Normally found fronting Hamburg band Die Heiterkeit, her solo album is a more esoteric affair. Anna Von Hausswolff’s Dead Magic and Zola Jesus’ stunning Okovi are touchstones here, but where the instrumentation on those albums enveloped the vocals somewhat, 13 Kinds Of Happiness, performed by members of her band alongside fellow German act Messer is sparse and uncomplicated, firmly placing Sommer as the focal point.

Her contralto vocals are clipped and staccato in parts due to performing in a secondary language, and we’re firmly in Nico/Marianne Faithful territory here. Sometimes just accompanied by guitar, others just piano, with waves of glacial atmospherics, 13 Kinds Of Happiness is dark, but there's hopeless beauty in abundance.

The opening title track uses the one note synth trick to develop dramatic soundscapes while adding disembodied oddball sounds and cold waves of shoegaze influenced synth. It’s a moment so musically vivid you can almost see the dark disused church behind the shadowy figure, lit only by the almost burnt out candle struggling to stay alight against the cold of the midnight air.

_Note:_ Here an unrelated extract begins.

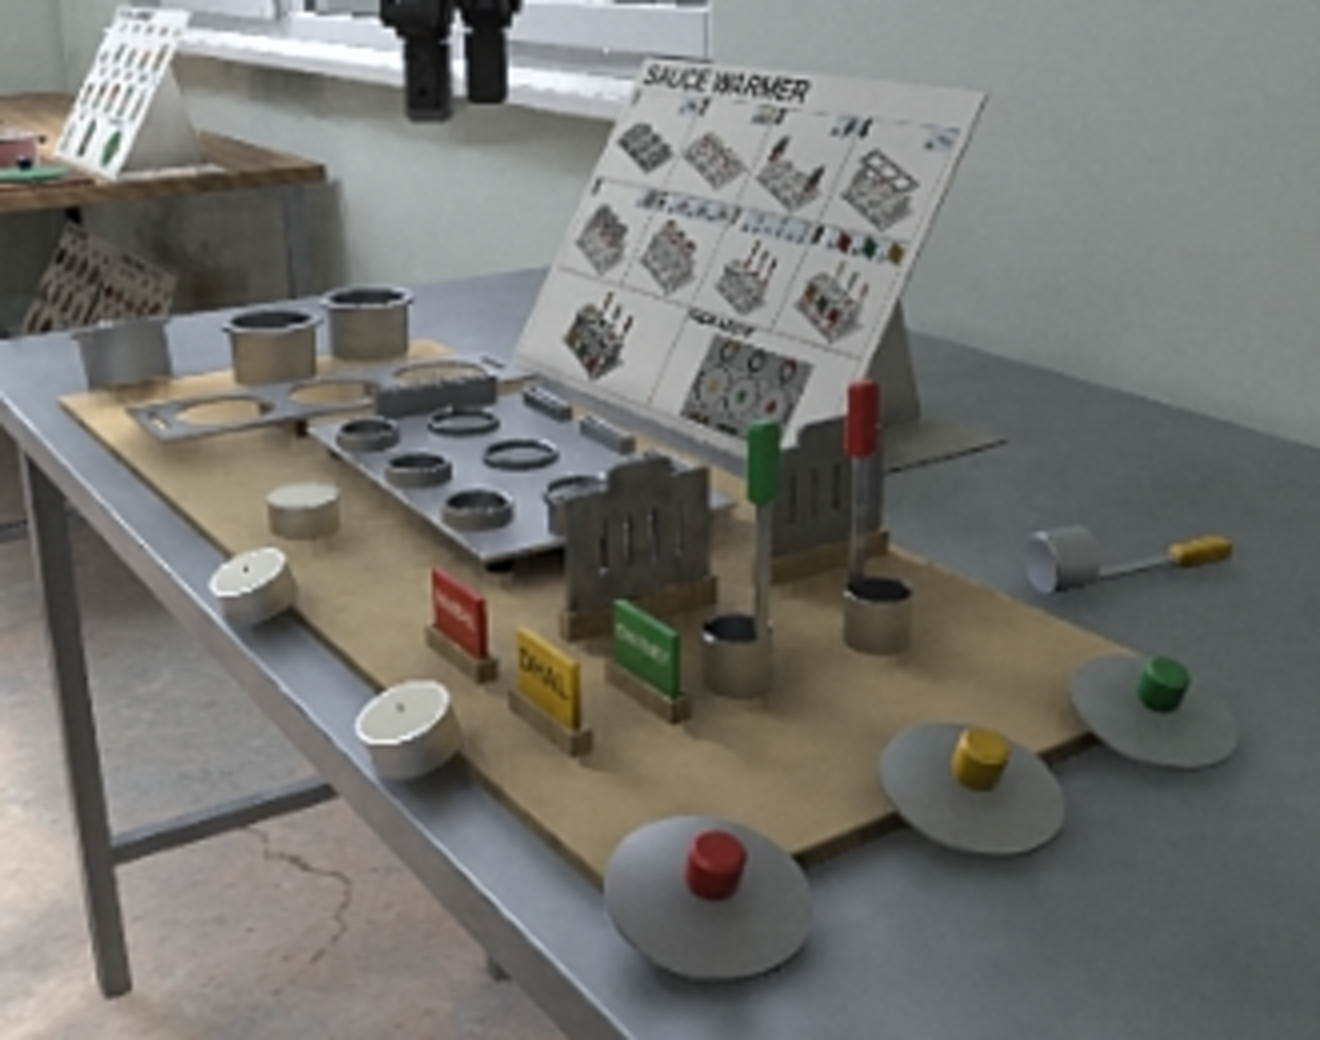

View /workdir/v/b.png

Sommer sits on the outside of conventional pop, extracting little elements as she sees fit. Tracks such as "A Certain Glow" invoke casual indie pop, the riffy, reverby "Do You Still Love Me Now" is a cosy cousin of Pumarosa, while "Dark Princess, Dark Prince" is strident, almost belligerent. When she swoons “Don’t go and miss me / I can stay / I’m only a light wind away” over minimal piano, synth and xylophones on "Light Winds", the fusion of the saccharine and the gloomy is enthralling.

The album really hits its stride when the darkness is turned up. The lilting guitars and funereal organs on the ambiguous "We Love You To Death" give the false impression of a love song; yet as Sommer darkly announces “I must leave you with a scar that never shows", it's delivered with clinical, experienced precision. The dark organs, crashing cymbals and backing vocal harmonies on "I Take An Interest" is reminiscent of the post-Smile, pre-'70s material by The Beach Boys, while the brooding announcement to “Leave me alone tonight / You don’t talk…and that’s JUST FINE / In the middle of a fight, I get to sing your lullaby” shows that on occasion, a moment of sweetness is an effective cloak for the razor-sharp.

If you sympathise with Lana Del Rey’s misery-gone-pop aesthetic, but find her happy/sad schtick disingenuous, you’ll find 13 Kinds Of Happiness’ gothic charm and lack of frippery to be simple and effective.